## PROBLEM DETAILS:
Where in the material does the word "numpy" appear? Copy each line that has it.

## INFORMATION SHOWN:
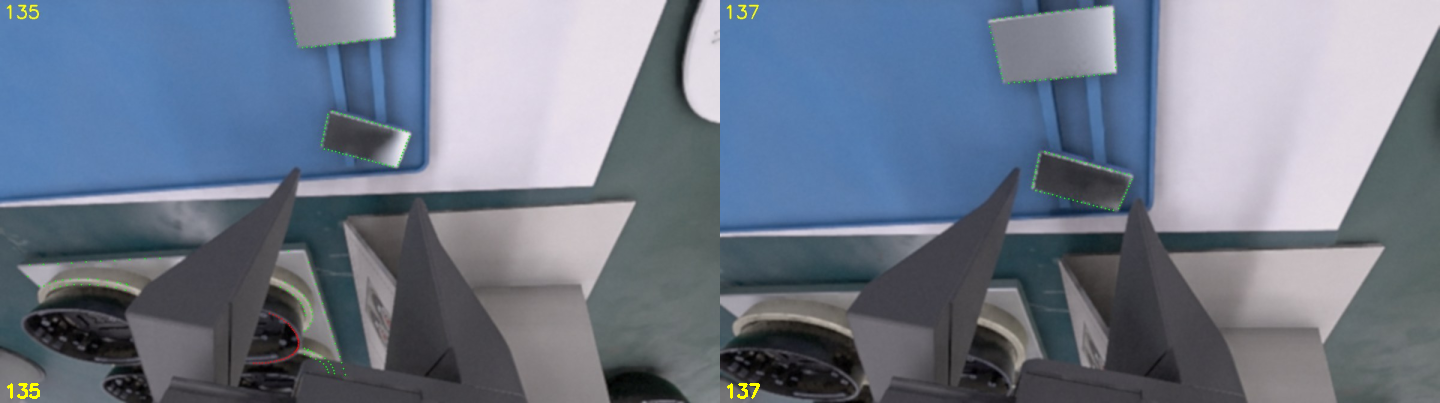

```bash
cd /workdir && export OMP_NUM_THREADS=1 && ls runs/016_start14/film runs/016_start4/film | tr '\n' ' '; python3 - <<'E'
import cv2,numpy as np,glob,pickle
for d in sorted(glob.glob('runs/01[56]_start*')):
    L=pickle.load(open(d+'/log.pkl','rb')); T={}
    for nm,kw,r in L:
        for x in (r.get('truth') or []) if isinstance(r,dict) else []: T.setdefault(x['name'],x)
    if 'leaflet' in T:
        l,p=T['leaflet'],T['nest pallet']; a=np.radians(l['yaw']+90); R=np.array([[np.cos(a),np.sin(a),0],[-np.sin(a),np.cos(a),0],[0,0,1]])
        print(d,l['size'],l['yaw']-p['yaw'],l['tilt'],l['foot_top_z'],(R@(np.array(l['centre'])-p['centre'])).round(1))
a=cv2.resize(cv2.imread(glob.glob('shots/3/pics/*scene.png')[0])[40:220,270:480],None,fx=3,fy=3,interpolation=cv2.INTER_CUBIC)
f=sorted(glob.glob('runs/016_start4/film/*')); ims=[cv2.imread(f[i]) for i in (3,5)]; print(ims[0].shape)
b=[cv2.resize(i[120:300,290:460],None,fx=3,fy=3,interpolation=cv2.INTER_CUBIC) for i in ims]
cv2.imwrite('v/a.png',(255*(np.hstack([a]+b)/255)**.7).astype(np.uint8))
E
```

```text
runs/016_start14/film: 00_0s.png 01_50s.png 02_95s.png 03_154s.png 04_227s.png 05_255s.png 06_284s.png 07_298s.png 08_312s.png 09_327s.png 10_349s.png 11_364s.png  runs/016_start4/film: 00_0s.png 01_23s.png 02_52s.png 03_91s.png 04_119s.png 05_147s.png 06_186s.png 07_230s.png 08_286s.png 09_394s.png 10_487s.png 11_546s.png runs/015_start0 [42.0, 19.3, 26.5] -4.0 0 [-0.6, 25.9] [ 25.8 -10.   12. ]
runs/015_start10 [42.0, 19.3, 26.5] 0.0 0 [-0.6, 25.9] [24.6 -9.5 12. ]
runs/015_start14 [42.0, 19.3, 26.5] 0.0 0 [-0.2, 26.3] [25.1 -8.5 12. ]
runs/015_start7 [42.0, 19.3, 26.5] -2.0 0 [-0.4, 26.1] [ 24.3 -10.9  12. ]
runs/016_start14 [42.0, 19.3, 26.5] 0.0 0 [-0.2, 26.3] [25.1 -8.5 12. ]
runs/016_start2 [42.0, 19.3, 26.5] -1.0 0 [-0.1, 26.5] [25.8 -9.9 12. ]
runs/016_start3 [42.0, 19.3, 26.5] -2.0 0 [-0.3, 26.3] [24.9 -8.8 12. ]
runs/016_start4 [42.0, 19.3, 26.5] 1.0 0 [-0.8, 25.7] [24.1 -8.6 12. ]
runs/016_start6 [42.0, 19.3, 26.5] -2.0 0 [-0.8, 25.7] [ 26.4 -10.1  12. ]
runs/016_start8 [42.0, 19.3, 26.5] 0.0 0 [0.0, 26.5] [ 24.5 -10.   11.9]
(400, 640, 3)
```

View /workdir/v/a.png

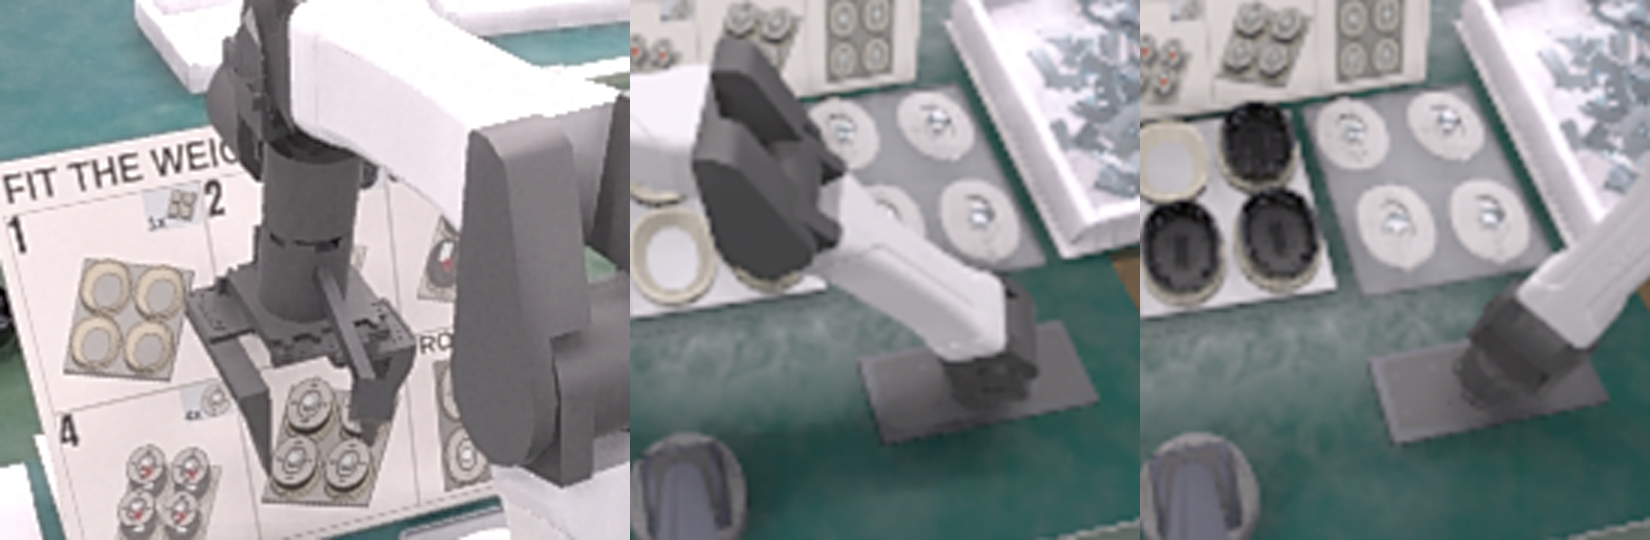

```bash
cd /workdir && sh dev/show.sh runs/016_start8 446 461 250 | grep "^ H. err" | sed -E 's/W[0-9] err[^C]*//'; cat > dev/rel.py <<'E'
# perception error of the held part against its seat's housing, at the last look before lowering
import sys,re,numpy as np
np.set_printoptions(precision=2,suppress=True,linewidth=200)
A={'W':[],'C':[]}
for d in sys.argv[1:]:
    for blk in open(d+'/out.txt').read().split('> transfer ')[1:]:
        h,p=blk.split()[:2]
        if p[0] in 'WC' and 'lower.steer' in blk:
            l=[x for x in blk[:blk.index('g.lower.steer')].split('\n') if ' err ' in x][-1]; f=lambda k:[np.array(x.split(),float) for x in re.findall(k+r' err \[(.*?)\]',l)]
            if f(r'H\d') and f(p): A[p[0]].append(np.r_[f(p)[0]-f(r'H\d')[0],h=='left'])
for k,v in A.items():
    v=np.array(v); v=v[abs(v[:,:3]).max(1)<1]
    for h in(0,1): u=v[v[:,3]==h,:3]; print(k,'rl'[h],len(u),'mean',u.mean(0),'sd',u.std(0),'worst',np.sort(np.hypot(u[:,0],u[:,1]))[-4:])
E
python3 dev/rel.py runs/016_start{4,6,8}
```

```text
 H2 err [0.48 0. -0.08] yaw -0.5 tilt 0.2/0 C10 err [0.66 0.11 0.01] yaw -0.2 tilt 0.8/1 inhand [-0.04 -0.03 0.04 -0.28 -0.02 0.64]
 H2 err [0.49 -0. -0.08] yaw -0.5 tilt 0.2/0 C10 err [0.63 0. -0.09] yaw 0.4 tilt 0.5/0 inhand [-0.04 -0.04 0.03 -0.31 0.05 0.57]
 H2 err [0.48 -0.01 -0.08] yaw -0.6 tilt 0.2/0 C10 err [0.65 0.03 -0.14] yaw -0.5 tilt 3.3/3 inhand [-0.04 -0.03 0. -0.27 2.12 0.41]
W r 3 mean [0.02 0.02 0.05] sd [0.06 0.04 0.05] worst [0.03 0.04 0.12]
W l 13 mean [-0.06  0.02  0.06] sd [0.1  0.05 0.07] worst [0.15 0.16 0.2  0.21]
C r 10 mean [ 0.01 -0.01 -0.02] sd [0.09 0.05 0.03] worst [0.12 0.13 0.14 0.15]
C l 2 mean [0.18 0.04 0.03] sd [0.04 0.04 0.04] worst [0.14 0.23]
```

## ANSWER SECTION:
import cv2,numpy as np,glob,pickle
import sys,re,numpy as np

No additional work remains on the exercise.